Abstract

Silicon nanocrystals exhibit unique optical and electrical properties due to their quantum size and charging effects, respectively. In the 1990s, for the first time, it was observed that nanostructured silicon in the form of porous silicon emitted efficiently visible light even at room temperature. Later, it was also observed that silicon nanocrystals with sizes smaller than the Bohr radius of the exciton in bulk silicon could also emit visible light.

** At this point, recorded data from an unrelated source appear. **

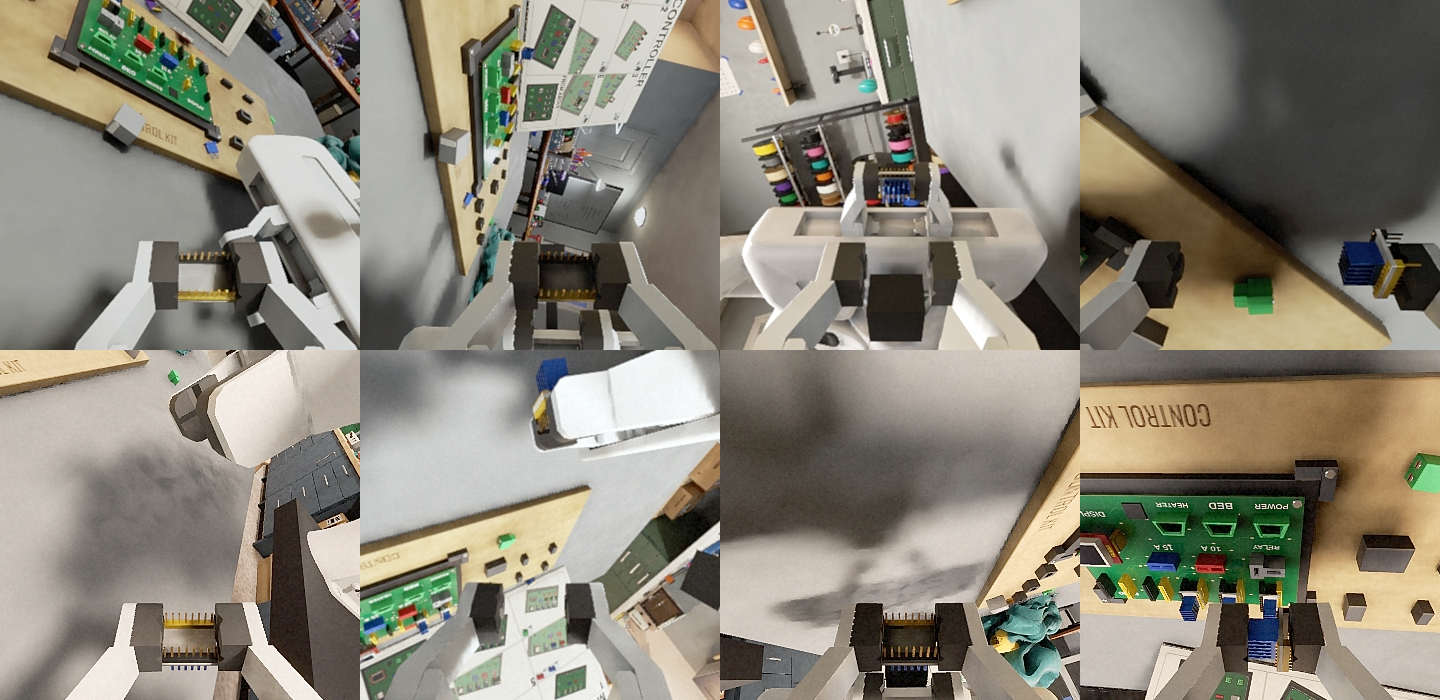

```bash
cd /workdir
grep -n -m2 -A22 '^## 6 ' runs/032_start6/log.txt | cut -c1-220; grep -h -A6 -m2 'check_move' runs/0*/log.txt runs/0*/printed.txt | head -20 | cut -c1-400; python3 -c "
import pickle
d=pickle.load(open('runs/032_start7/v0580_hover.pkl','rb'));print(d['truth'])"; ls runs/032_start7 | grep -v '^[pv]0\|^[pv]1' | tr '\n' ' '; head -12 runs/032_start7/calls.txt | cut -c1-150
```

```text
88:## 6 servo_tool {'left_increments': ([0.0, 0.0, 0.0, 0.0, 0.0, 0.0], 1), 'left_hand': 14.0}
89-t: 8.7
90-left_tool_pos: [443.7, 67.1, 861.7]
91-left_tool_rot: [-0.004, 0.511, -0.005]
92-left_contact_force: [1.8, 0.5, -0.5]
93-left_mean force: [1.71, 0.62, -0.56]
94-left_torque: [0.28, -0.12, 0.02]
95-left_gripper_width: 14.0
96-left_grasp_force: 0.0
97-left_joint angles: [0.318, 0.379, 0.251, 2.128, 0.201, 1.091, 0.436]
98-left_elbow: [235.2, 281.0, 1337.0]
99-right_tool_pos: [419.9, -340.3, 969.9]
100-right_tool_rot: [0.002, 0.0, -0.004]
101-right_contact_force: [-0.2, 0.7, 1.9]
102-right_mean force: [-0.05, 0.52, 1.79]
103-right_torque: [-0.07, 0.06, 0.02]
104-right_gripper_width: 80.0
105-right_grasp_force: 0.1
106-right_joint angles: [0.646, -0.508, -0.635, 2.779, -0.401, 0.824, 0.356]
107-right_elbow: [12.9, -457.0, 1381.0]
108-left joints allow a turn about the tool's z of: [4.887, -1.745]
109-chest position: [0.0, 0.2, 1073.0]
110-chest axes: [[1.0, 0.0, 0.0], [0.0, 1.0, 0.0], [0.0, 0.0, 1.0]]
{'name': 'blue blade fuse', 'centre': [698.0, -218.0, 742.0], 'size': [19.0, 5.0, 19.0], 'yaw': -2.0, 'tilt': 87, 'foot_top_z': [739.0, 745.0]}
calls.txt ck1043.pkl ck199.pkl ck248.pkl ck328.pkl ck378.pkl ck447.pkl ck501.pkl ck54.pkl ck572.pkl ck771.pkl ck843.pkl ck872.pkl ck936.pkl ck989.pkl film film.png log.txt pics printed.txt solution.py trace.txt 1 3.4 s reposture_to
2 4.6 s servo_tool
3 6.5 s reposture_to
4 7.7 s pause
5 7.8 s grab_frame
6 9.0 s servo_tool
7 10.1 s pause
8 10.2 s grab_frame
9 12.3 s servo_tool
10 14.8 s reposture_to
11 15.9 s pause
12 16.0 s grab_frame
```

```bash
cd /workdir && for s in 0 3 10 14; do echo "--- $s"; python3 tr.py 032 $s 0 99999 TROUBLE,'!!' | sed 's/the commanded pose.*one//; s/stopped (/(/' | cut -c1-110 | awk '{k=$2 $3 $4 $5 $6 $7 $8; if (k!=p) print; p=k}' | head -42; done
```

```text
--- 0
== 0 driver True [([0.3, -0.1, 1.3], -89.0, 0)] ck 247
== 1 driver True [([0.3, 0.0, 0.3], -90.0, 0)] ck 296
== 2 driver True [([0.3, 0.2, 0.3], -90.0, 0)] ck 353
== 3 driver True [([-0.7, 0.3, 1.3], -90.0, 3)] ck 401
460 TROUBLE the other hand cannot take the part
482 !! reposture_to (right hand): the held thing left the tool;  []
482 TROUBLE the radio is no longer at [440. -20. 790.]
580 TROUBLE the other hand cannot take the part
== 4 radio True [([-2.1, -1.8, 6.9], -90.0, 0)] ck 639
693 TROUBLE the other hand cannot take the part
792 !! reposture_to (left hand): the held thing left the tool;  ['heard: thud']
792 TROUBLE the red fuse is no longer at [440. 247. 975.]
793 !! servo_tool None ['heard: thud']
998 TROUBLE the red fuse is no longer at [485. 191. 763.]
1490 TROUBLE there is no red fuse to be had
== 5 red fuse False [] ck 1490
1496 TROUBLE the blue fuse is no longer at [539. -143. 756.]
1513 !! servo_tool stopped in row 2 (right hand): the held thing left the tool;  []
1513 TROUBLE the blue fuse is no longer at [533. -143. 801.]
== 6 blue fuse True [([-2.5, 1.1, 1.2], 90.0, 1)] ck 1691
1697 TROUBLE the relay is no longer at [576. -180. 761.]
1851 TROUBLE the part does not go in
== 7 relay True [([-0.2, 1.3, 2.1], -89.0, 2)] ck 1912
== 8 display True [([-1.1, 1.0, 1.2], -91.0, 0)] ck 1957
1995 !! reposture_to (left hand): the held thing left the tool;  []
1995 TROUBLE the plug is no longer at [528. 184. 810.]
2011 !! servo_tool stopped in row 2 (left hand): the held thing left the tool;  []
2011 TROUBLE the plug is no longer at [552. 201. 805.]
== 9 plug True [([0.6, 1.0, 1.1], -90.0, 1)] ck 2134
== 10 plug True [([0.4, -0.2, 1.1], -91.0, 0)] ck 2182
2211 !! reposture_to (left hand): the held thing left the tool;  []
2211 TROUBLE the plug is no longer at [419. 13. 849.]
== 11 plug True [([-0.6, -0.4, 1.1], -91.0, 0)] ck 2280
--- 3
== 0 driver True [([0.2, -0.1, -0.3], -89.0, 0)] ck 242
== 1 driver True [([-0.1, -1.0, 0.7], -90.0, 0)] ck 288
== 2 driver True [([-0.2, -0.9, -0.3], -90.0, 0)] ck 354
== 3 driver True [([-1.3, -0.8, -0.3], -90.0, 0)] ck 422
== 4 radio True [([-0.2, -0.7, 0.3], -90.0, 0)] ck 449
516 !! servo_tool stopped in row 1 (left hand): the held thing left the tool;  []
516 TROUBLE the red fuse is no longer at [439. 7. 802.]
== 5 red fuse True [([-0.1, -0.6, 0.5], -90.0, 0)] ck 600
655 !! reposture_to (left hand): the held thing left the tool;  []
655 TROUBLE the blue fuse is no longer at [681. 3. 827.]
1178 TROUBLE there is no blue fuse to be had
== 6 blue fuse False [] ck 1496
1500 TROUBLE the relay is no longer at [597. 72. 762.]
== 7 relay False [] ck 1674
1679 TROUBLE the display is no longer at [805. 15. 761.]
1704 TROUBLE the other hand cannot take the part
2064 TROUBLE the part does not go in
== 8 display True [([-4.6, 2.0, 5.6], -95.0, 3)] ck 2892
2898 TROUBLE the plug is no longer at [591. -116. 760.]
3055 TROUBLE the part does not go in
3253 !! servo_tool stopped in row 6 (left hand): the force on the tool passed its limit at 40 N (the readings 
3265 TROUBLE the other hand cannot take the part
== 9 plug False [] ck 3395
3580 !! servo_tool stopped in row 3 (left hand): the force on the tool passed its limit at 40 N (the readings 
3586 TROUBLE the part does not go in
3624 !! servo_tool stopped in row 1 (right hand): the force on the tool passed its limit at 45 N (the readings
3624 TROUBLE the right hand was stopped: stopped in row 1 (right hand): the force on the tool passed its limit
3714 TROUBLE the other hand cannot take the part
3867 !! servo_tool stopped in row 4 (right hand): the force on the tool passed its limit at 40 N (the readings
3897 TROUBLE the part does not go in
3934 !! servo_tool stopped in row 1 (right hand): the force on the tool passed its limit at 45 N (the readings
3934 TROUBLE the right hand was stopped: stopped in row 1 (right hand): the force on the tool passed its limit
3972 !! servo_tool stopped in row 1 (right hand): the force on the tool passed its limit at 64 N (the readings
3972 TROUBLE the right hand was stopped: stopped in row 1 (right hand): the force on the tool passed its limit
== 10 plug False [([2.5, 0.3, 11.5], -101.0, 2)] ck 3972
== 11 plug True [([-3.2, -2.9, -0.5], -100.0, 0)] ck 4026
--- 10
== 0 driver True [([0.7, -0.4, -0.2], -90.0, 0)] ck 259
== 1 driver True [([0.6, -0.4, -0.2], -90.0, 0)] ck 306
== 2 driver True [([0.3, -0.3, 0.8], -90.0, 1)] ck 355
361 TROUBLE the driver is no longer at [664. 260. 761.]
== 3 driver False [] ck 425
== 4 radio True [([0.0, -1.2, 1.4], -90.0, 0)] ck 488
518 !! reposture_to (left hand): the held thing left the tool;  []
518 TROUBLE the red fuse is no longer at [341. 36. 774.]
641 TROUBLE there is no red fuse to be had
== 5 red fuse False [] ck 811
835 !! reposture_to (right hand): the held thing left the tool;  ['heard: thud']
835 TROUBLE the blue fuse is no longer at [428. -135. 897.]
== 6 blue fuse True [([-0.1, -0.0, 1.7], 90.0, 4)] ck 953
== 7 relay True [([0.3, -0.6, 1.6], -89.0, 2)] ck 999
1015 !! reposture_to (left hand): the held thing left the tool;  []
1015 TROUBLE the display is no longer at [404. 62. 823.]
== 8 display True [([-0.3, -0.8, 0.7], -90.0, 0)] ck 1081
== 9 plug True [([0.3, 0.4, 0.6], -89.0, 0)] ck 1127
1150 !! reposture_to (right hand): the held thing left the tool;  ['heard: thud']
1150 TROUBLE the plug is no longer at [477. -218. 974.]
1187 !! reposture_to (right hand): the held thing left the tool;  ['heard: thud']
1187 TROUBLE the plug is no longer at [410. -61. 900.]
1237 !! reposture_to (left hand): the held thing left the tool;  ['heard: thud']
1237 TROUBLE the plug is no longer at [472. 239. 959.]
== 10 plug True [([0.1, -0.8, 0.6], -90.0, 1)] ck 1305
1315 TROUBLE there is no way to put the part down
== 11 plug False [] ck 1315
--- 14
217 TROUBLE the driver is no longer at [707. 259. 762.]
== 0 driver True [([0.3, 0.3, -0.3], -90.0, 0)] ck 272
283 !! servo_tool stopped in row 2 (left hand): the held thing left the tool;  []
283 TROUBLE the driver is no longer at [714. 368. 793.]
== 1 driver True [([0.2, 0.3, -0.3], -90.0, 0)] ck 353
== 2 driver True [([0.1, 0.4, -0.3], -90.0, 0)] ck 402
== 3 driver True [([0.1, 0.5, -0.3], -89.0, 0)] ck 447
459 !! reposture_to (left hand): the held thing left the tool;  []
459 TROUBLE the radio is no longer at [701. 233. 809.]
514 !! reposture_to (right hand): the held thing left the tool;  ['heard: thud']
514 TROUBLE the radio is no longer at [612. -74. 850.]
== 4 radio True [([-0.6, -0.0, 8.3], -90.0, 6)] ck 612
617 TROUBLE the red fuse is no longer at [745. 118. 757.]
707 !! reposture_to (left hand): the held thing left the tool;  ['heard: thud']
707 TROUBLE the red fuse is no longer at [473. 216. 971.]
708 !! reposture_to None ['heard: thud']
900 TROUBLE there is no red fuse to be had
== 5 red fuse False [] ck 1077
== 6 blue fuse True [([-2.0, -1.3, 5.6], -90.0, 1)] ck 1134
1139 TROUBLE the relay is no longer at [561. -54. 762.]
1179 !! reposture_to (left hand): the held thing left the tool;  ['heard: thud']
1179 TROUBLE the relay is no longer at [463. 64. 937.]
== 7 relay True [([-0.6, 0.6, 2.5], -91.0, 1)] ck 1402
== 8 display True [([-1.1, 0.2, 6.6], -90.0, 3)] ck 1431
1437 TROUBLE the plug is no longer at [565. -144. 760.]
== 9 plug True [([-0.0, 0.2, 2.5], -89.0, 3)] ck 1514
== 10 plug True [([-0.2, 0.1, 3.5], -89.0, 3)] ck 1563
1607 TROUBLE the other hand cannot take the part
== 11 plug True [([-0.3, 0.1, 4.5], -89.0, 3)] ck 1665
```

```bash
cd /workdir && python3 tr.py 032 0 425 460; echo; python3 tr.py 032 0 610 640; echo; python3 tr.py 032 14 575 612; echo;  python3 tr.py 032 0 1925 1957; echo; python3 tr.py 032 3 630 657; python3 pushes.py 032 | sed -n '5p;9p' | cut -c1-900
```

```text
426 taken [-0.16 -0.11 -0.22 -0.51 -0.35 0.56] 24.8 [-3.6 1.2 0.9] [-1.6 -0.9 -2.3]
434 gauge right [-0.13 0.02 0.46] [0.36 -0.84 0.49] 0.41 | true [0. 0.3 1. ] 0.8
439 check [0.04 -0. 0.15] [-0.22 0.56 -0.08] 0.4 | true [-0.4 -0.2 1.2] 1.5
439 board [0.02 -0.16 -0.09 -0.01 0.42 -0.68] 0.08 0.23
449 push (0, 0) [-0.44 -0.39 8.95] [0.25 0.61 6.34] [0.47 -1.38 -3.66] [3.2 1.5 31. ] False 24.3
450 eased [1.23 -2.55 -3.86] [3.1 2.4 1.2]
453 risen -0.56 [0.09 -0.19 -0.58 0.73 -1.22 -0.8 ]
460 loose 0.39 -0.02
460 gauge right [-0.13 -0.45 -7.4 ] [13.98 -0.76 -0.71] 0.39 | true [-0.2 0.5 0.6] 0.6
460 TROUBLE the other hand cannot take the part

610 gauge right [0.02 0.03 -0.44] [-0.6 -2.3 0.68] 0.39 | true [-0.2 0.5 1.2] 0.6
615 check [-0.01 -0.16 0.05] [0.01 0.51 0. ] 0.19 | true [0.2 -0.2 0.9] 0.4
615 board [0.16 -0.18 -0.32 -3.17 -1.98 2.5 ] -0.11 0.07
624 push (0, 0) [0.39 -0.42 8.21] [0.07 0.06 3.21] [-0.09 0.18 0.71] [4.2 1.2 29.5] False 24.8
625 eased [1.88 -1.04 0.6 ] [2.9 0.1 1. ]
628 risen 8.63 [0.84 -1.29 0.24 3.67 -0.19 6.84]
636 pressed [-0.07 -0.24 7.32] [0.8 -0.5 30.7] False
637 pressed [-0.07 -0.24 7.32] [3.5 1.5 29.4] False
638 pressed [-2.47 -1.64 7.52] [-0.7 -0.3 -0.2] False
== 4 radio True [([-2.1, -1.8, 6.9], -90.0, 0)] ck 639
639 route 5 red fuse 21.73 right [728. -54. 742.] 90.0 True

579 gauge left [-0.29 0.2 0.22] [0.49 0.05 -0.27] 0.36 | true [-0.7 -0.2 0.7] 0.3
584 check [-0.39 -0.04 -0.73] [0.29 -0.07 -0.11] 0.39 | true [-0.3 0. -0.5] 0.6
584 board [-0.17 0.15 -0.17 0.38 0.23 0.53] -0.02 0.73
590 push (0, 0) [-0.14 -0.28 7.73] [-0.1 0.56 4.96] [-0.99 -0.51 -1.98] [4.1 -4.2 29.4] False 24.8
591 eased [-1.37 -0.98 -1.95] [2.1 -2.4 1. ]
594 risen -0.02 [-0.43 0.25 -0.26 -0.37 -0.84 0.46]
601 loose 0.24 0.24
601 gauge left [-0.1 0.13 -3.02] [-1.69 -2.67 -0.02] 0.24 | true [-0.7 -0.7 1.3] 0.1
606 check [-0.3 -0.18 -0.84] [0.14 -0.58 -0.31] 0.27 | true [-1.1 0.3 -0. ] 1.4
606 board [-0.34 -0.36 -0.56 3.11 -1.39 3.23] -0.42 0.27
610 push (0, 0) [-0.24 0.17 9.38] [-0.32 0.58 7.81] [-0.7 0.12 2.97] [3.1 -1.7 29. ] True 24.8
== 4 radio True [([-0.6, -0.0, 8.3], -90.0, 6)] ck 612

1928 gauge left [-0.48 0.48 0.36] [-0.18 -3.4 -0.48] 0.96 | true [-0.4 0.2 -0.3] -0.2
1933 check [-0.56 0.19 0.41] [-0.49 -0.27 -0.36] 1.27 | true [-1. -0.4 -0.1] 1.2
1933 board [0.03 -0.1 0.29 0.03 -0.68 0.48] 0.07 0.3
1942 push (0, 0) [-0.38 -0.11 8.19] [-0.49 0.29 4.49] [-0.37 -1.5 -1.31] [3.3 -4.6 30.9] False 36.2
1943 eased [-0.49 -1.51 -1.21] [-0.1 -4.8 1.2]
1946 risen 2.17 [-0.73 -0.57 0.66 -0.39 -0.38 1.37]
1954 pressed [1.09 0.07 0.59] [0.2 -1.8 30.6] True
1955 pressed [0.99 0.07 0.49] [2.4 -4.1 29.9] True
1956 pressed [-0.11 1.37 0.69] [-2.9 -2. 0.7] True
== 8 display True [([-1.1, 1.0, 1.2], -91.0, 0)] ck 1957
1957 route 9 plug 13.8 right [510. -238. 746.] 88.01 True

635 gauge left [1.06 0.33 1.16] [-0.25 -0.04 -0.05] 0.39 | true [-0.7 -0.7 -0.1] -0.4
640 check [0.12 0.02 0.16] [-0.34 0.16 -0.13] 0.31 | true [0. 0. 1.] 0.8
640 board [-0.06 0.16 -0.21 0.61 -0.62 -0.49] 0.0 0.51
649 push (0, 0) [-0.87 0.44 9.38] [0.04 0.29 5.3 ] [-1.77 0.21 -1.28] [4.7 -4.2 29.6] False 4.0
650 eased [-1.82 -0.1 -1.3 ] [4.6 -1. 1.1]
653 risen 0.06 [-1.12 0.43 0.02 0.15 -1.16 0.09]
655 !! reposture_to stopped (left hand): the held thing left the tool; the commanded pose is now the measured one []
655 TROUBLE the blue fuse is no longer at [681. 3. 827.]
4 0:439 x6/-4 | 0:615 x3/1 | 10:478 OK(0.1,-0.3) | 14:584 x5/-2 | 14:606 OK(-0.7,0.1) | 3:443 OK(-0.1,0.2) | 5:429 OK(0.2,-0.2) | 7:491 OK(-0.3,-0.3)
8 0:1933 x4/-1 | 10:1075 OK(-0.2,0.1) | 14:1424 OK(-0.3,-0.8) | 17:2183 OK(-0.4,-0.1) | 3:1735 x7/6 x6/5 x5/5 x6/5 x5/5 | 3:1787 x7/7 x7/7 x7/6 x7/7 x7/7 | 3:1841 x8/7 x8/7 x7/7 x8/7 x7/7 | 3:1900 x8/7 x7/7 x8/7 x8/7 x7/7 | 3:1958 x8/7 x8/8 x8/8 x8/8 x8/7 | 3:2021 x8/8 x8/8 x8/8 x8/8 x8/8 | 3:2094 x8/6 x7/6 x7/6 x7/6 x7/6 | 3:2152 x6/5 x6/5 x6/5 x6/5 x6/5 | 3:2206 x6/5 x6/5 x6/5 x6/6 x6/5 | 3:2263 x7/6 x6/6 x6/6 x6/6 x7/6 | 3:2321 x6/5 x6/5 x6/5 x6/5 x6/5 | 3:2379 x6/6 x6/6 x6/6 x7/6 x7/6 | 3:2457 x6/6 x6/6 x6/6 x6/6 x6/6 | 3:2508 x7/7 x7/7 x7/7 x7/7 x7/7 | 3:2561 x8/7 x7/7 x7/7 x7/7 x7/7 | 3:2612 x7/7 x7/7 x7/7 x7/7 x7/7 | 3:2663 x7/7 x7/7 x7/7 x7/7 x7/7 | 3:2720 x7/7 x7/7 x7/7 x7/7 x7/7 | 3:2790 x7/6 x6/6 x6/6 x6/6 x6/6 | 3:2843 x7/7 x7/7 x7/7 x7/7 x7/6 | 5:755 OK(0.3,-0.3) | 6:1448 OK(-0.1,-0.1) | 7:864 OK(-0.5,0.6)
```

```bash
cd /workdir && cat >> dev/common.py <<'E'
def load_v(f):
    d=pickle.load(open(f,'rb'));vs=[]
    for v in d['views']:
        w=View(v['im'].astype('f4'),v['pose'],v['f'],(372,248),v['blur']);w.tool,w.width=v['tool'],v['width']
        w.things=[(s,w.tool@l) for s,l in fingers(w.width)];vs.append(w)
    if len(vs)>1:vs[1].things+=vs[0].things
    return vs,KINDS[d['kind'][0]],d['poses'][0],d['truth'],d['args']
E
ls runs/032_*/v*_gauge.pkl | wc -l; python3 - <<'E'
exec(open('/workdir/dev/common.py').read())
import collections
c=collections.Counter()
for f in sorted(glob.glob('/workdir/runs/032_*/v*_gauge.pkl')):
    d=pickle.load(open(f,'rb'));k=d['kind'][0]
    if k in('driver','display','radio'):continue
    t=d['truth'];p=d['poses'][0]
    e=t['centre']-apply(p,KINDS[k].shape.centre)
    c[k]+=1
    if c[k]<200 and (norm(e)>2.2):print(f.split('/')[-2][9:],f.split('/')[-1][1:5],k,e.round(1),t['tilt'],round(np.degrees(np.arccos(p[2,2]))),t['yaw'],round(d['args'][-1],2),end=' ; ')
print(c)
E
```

These observations triggered enormous efforts by the scientific community to use silicon nanostructures for optoelectronic applications, as this material could be integrated in an all-silicon chip containing optoelectronic components. Beyond their applications in optoelectronics, silicon nanocrystals showed potential use in sensors, photonics, and solar cells. The most recent report on 100% internal quantum efficiency of light-emitting silicon nanocrystals has revived interest in silicon nanocrystals as an efficient light-emitting material that could replace the toxic Cd- and Pb-based quantum dots in many biological and medical applications. On the other end, the charging effects observed in silicon nanocrystals have already been exploited in embedded nonvolatile memories in microcontrollers. In this chapter, we give a brief historical account on this field, present methods of growing silicon nanocrystals, and review their optical and electrical properties as well as the prospects for their applications in electronics, sensors, photonics, photovoltaic devices, biology, and medicine.